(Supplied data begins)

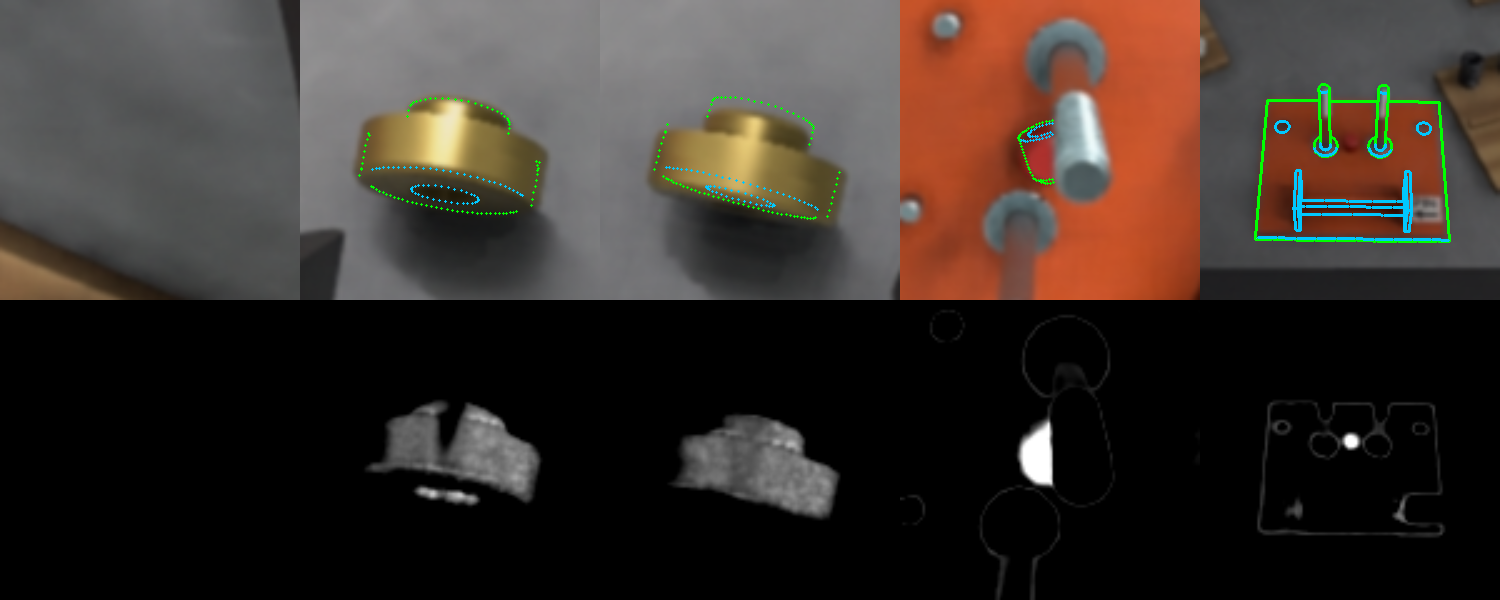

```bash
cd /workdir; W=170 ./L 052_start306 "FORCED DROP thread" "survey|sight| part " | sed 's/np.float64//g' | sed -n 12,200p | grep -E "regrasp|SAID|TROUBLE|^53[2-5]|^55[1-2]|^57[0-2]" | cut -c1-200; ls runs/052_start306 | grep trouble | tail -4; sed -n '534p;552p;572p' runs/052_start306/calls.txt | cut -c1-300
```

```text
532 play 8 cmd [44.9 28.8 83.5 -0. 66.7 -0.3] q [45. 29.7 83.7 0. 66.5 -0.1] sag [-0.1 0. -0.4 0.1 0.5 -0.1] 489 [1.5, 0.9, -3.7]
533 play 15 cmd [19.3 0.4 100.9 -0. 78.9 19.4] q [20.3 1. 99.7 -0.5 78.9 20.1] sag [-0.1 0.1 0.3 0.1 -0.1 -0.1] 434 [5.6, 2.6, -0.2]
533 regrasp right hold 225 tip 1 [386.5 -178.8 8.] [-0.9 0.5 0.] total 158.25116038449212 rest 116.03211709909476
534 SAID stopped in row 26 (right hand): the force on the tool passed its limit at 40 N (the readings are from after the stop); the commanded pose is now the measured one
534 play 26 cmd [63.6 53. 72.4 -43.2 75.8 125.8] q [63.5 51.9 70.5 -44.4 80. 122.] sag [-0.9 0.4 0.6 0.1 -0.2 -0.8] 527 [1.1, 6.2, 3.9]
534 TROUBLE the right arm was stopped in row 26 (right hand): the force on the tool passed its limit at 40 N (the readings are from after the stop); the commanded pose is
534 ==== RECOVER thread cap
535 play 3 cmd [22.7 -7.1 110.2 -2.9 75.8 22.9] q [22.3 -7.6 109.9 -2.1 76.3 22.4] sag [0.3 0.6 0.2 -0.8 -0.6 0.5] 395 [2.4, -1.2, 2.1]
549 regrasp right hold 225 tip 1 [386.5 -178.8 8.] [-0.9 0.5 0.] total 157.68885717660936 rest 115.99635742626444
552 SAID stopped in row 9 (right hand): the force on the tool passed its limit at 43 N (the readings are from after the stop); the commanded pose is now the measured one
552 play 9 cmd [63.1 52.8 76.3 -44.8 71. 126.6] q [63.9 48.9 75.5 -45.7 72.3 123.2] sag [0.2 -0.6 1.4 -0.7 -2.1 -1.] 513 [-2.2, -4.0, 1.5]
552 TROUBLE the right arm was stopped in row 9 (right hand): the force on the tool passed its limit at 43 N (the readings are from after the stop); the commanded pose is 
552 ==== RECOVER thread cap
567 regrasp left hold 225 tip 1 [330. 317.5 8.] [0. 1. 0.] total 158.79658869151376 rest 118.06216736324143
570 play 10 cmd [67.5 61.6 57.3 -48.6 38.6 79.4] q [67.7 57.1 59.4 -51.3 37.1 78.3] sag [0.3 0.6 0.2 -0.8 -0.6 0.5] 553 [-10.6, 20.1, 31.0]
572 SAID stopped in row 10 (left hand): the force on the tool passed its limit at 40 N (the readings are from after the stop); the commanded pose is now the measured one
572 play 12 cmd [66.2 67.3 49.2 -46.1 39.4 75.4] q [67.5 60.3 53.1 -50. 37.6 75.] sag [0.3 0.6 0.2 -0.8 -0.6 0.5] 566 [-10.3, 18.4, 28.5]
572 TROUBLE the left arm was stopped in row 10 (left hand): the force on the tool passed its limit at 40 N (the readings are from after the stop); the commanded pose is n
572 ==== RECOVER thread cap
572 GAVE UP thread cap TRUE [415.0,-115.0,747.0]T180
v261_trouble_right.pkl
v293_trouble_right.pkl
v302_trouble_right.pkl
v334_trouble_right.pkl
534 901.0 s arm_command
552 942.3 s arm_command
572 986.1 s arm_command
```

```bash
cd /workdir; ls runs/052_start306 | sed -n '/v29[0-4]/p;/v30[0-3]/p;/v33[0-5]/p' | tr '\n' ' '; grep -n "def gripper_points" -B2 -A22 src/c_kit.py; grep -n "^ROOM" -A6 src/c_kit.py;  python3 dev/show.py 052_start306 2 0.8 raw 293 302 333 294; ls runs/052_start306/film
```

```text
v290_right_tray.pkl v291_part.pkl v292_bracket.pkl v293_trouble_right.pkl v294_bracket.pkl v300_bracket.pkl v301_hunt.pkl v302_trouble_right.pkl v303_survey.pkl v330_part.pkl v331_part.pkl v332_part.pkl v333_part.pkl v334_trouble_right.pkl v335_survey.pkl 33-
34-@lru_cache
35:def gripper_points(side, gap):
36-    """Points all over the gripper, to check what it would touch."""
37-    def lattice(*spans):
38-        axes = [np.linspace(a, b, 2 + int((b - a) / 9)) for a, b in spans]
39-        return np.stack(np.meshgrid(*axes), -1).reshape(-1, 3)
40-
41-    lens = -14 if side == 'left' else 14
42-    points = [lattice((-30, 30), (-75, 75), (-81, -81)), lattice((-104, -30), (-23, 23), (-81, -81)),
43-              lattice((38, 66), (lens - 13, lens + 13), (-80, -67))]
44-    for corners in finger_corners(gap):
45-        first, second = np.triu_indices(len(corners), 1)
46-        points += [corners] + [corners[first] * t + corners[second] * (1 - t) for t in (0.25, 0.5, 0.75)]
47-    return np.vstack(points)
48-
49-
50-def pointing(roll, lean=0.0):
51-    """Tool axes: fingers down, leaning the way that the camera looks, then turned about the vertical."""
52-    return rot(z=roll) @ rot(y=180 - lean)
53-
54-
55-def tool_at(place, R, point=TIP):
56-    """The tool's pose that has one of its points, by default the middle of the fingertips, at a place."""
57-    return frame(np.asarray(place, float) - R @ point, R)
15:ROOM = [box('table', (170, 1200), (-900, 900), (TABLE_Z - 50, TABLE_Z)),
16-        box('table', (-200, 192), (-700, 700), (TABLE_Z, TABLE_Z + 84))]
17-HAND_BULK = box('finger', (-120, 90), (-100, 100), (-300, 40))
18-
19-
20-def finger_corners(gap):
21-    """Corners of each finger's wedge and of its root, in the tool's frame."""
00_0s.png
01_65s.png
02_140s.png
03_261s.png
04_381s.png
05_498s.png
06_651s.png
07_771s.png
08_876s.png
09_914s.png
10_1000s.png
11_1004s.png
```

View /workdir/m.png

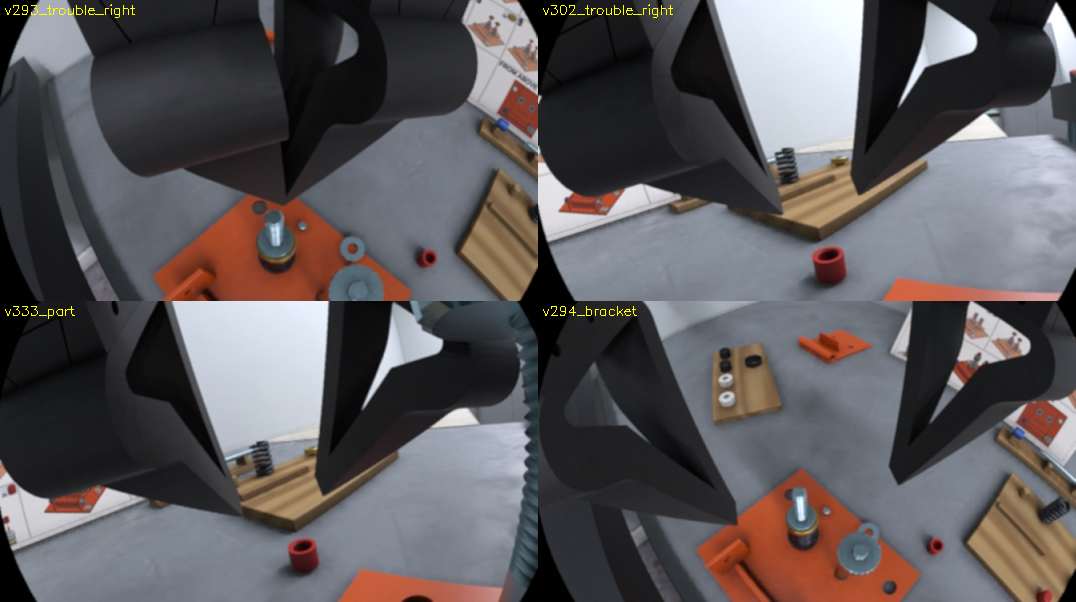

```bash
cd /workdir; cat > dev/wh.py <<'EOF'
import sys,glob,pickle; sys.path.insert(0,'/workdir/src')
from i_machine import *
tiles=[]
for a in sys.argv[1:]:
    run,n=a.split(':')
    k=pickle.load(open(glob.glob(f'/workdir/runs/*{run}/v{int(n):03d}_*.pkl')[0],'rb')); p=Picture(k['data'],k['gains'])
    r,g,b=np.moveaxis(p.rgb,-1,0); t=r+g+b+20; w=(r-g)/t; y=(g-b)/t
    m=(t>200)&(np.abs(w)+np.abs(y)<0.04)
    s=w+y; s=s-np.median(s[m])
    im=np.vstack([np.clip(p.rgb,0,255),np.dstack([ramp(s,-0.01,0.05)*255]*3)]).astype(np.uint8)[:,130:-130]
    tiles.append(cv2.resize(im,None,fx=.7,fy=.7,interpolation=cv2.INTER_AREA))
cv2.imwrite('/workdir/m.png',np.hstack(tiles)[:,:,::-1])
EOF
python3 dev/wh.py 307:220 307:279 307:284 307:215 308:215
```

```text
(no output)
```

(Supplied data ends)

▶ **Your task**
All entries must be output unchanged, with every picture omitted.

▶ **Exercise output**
```bash
cd /workdir; W=170 ./L 052_start306 "FORCED DROP thread" "survey|sight| part " | sed 's/np.float64//g' | sed -n 12,200p | grep -E "regrasp|SAID|TROUBLE|^53[2-5]|^55[1-2]|^57[0-2]" | cut -c1-200; ls runs/052_start306 | grep trouble | tail -4; sed -n '534p;552p;572p' runs/052_start306/calls.txt | cut -c1-300
```

```text
532 play 8 cmd [44.9 28.8 83.5 -0. 66.7 -0.3] q [45. 29.7 83.7 0. 66.5 -0.1] sag [-0.1 0. -0.4 0.1 0.5 -0.1] 489 [1.5, 0.9, -3.7]
533 play 15 cmd [19.3 0.4 100.9 -0. 78.9 19.4] q [20.3 1. 99.7 -0.5 78.9 20.1] sag [-0.1 0.1 0.3 0.1 -0.1 -0.1] 434 [5.6, 2.6, -0.2]
533 regrasp right hold 225 tip 1 [386.5 -178.8 8.] [-0.9 0.5 0.] total 158.25116038449212 rest 116.03211709909476
534 SAID stopped in row 26 (right hand): the force on the tool passed its limit at 40 N (the readings are from after the stop); the commanded pose is now the measured one
534 play 26 cmd [63.6 53. 72.4 -43.2 75.8 125.8] q [63.5 51.9 70.5 -44.4 80. 122.] sag [-0.9 0.4 0.6 0.1 -0.2 -0.8] 527 [1.1, 6.2, 3.9]
534 TROUBLE the right arm was stopped in row 26 (right hand): the force on the tool passed its limit at 40 N (the readings are from after the stop); the commanded pose is
534 ==== RECOVER thread cap
535 play 3 cmd [22.7 -7.1 110.2 -2.9 75.8 22.9] q [22.3 -7.6 109.9 -2.1 76.3 22.4] sag [0.3 0.6 0.2 -0.8 -0.6 0.5] 395 [2.4, -1.2, 2.1]
549 regrasp right hold 225 tip 1 [386.5 -178.8 8.] [-0.9 0.5 0.] total 157.68885717660936 rest 115.99635742626444
552 SAID stopped in row 9 (right hand): the force on the tool passed its limit at 43 N (the readings are from after the stop); the commanded pose is now the measured one
552 play 9 cmd [63.1 52.8 76.3 -44.8 71. 126.6] q [63.9 48.9 75.5 -45.7 72.3 123.2] sag [0.2 -0.6 1.4 -0.7 -2.1 -1.] 513 [-2.2, -4.0, 1.5]
552 TROUBLE the right arm was stopped in row 9 (right hand): the force on the tool passed its limit at 43 N (the readings are from after the stop); the commanded pose is 
552 ==== RECOVER thread cap
567 regrasp left hold 225 tip 1 [330. 317.5 8.] [0. 1. 0.] total 158.79658869151376 rest 118.06216736324143
570 play 10 cmd [67.5 61.6 57.3 -48.6 38.6 79.4] q [67.7 57.1 59.4 -51.3 37.1 78.3] sag [0.3 0.6 0.2 -0.8 -0.6 0.5] 553 [-10.6, 20.1, 31.0]
572 SAID stopped in row 10 (left hand): the force on the tool passed its limit at 40 N (the readings are from after the stop); the commanded pose is now the measured one
572 play 12 cmd [66.2 67.3 49.2 -46.1 39.4 75.4] q [67.5 60.3 53.1 -50. 37.6 75.] sag [0.3 0.6 0.2 -0.8 -0.6 0.5] 566 [-10.3, 18.4, 28.5]
572 TROUBLE the left arm was stopped in row 10 (left hand): the force on the tool passed its limit at 40 N (the readings are from after the stop); the commanded pose is n
572 ==== RECOVER thread cap
572 GAVE UP thread cap TRUE [415.0,-115.0,747.0]T180
v261_trouble_right.pkl
v293_trouble_right.pkl
v302_trouble_right.pkl
v334_trouble_right.pkl
534 901.0 s arm_command
552 942.3 s arm_command
572 986.1 s arm_command
```

```bash
cd /workdir; ls runs/052_start306 | sed -n '/v29[0-4]/p;/v30[0-3]/p;/v33[0-5]/p' | tr '\n' ' '; grep -n "def gripper_points" -B2 -A22 src/c_kit.py; grep -n "^ROOM" -A6 src/c_kit.py;  python3 dev/show.py 052_start306 2 0.8 raw 293 302 333 294; ls runs/052_start306/film
```

```text
v290_right_tray.pkl v291_part.pkl v292_bracket.pkl v293_trouble_right.pkl v294_bracket.pkl v300_bracket.pkl v301_hunt.pkl v302_trouble_right.pkl v303_survey.pkl v330_part.pkl v331_part.pkl v332_part.pkl v333_part.pkl v334_trouble_right.pkl v335_survey.pkl 33-
34-@lru_cache
35:def gripper_points(side, gap):
36-    """Points all over the gripper, to check what it would touch."""
37-    def lattice(*spans):
38-        axes = [np.linspace(a, b, 2 + int((b - a) / 9)) for a, b in spans]
39-        return np.stack(np.meshgrid(*axes), -1).reshape(-1, 3)
40-
41-    lens = -14 if side == 'left' else 14
42-    points = [lattice((-30, 30), (-75, 75), (-81, -81)), lattice((-104, -30), (-23, 23), (-81, -81)),
43-              lattice((38, 66), (lens - 13, lens + 13), (-80, -67))]
44-    for corners in finger_corners(gap):
45-        first, second = np.triu_indices(len(corners), 1)
46-        points += [corners] + [corners[first] * t + corners[second] * (1 - t) for t in (0.25, 0.5, 0.75)]
47-    return np.vstack(points)
48-
49-
50-def pointing(roll, lean=0.0):
51-    """Tool axes: fingers down, leaning the way that the camera looks, then turned about the vertical."""
52-    return rot(z=roll) @ rot(y=180 - lean)
53-
54-
55-def tool_at(place, R, point=TIP):
56-    """The tool's pose that has one of its points, by default the middle of the fingertips, at a place."""
57-    return frame(np.asarray(place, float) - R @ point, R)
15:ROOM = [box('table', (170, 1200), (-900, 900), (TABLE_Z - 50, TABLE_Z)),
16-        box('table', (-200, 192), (-700, 700), (TABLE_Z, TABLE_Z + 84))]
17-HAND_BULK = box('finger', (-120, 90), (-100, 100), (-300, 40))
18-
19-
20-def finger_corners(gap):
21-    """Corners of each finger's wedge and of its root, in the tool's frame."""
00_0s.png
01_65s.png
02_140s.png
03_261s.png
04_381s.png
05_498s.png
06_651s.png
07_771s.png
08_876s.png
09_914s.png
10_1000s.png
11_1004s.png
```

View /workdir/m.png


```bash
cd /workdir; cat > dev/wh.py <<'EOF'
import sys,glob,pickle; sys.path.insert(0,'/workdir/src')
from i_machine import *
tiles=[]
for a in sys.argv[1:]:
    run,n=a.split(':')
    k=pickle.load(open(glob.glob(f'/workdir/runs/*{run}/v{int(n):03d}_*.pkl')[0],'rb')); p=Picture(k['data'],k['gains'])
    r,g,b=np.moveaxis(p.rgb,-1,0); t=r+g+b+20; w=(r-g)/t; y=(g-b)/t
    m=(t>200)&(np.abs(w)+np.abs(y)<0.04)
    s=w+y; s=s-np.median(s[m])
    im=np.vstack([np.clip(p.rgb,0,255),np.dstack([ramp(s,-0.01,0.05)*255]*3)]).astype(np.uint8)[:,130:-130]
    tiles.append(cv2.resize(im,None,fx=.7,fy=.7,interpolation=cv2.INTER_AREA))
cv2.imwrite('/workdir/m.png',np.hstack(tiles)[:,:,::-1])
EOF
python3 dev/wh.py 307:220 307:279 307:284 307:215 308:215
```

```text
(no output)
```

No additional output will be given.